460.バルバラント王国の騒動、深夜帯 7
仕留めた騎士の数は、九十を超えた。
様々な役職の使用人たちは百五十六名で、要人は十五名。
一階から四階、そして屋上まで、エイルは一気に駆け抜けた。
まだ働いている使用人も、もう寝ている使用人も。
日中勤務らしく休んでいる騎士も、夜勤で動いている騎士も。
国を動かす歯車として、こんな時間まで書類に追われる要人も文官も。
誰一人として例外なく、接触・遭遇した人間は眠りの底に落として無力化してきた。
(……なんとか足りそうだな)
左腕の紐は、もうかなり少なくなっている。
保険の意味も込めてたくさん仕込んできたが――
事前準備で予想した「城内には二百人くらい」という見通しが甘かったのだろう。経験不足が露呈した形だ。
まあ、こんなこと、経験がある者の方が少ないだろうが。
(多少の誤差はあるとしても、あと十人くらいだよな)
まだ、仕留めた騎士は百人行っていない。
そして、エイルがまだ回っていない場所は、もうほんの一握りだ。
王妃やほかの王族がいるといういくつかの離れと、第二王子の私室周辺だ。
この際、時間の都合で外はもう回れないので、そろそろ最後の場所に向かった方がよさそうだ。
(すんなりいけたらいいけどなぁ)
でもそんな甘い話もないだろうな、と思いながら、エイルは三階の一角――第二王子の私室方面へと走り出した。

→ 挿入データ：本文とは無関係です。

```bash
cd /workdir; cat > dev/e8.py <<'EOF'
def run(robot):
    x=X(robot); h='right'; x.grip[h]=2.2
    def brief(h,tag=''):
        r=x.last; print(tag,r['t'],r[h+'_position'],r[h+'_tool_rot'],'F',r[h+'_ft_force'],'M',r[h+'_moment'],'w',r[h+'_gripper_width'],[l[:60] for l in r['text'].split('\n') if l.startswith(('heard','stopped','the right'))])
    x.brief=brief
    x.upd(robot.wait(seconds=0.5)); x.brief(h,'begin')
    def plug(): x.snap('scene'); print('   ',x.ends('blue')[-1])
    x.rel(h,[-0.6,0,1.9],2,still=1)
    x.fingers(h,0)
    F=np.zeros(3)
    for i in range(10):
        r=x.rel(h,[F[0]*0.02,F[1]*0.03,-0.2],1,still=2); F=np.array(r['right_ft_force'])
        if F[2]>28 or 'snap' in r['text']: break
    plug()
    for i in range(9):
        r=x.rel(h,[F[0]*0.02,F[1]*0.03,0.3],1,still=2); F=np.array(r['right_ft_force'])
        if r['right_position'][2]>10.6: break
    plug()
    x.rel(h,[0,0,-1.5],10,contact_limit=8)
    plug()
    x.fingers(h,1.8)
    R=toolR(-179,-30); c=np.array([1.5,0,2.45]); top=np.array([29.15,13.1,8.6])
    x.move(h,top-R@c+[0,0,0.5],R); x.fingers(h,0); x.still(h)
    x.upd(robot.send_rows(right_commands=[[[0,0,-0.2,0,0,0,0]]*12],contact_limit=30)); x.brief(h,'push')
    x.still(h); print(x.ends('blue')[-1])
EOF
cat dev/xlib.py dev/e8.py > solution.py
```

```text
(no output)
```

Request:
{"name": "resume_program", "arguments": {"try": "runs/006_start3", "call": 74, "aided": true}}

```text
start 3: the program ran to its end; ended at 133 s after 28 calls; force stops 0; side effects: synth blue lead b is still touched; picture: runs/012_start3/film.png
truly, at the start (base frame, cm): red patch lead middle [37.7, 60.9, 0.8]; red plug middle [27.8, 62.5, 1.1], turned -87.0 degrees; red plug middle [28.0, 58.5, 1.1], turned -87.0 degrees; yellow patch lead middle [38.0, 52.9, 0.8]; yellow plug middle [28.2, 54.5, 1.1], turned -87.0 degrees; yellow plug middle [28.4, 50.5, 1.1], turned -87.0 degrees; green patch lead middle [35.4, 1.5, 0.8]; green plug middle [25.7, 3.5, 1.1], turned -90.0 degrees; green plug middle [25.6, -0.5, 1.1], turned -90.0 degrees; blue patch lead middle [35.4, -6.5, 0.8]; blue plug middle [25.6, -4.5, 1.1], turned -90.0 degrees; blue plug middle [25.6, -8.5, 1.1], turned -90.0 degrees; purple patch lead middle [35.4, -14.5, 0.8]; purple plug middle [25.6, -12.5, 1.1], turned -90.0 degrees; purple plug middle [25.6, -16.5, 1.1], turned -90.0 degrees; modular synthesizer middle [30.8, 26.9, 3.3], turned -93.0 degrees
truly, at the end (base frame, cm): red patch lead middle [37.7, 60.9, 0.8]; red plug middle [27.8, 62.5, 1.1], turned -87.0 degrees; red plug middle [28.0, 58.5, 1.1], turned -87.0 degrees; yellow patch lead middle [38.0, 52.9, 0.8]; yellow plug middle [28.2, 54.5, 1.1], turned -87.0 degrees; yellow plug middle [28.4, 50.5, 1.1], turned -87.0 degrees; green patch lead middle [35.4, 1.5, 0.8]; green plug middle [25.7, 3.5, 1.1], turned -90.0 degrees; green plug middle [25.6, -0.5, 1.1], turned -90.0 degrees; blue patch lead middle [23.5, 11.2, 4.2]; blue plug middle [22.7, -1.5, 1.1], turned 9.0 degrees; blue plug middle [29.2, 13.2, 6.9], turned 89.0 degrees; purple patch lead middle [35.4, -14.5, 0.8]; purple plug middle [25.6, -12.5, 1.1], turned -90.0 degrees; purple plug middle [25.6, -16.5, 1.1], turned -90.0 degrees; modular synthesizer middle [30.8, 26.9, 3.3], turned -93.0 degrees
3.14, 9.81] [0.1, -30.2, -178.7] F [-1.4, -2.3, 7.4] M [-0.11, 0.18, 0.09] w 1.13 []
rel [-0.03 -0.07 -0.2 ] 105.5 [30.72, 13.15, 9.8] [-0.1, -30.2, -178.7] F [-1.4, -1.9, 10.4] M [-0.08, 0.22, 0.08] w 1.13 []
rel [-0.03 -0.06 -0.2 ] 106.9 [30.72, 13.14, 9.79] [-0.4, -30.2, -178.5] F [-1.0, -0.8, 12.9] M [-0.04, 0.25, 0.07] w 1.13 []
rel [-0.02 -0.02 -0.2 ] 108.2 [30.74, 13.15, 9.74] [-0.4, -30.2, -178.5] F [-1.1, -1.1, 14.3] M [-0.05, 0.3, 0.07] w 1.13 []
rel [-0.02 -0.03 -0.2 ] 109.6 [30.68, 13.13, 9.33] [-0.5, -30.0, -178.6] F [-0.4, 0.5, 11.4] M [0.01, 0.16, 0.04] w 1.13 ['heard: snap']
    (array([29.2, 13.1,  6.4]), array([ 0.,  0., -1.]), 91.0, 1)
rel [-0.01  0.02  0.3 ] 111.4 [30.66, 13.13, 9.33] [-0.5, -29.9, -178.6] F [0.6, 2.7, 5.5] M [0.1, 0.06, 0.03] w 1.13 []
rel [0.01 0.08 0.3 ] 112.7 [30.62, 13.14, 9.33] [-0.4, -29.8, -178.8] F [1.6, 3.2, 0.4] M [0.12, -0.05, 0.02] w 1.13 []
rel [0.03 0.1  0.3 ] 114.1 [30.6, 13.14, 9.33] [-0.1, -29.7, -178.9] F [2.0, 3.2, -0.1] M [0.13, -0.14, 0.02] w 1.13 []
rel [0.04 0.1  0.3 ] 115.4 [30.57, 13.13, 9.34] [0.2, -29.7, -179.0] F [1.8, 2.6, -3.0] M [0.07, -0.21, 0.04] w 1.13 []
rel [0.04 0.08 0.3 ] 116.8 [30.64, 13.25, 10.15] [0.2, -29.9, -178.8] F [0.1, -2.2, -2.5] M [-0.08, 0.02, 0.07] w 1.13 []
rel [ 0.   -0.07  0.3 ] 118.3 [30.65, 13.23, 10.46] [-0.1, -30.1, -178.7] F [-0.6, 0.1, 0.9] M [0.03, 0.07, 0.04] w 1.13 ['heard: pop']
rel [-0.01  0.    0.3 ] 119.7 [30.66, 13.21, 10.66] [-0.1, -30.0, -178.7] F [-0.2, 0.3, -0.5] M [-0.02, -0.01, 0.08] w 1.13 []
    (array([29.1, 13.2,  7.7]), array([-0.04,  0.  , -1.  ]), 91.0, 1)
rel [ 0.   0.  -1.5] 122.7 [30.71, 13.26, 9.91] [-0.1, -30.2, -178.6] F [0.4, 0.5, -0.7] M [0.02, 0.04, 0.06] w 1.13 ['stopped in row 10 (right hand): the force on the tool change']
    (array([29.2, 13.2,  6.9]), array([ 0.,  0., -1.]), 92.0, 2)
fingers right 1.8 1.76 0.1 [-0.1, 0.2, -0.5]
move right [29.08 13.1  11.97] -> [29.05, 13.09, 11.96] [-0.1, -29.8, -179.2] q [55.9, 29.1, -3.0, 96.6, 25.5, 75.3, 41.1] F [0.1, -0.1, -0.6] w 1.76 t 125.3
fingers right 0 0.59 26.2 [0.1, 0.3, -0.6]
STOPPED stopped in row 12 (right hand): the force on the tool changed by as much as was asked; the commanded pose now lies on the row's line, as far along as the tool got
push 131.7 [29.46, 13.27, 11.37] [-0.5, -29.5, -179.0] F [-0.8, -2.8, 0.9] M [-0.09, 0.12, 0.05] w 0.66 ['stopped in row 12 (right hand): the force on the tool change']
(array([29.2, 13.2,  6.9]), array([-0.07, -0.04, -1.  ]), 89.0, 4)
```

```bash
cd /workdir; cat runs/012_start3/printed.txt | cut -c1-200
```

――エイルの予想は、この後すぐ、しっかり当たることになる。
――にゃあ
いつでも呼び出せるようセットしていた「召喚魔法」の淵から、猫の声が頭に響いた。
猫が言う。
誰かが見ている、と。
「……っ!」
廊下を走っていたエイルは反射的に壁に張り付き、しゃがみ込む。
元から小さい呼吸をもっと殺して、誰もいないはずの周囲に視線を巡らせる。
気配はない。
視界には何もない。
ならば――
エイルは久しぶりに「数字」を出した。
「素養」はすでに防御用のものをセットしているので、割り出すにはそれ以外の方法が必要だった。
「数字」に関しては、「メガネ」に頼りすぎると弱くなりそうだと考え始めた頃から、あまり使わなくなった。
それに頼ることなく、肌や感覚で相手の強さを測れるようにならねばならない。そう考えて、できるだけ使用は控えてきたのだ。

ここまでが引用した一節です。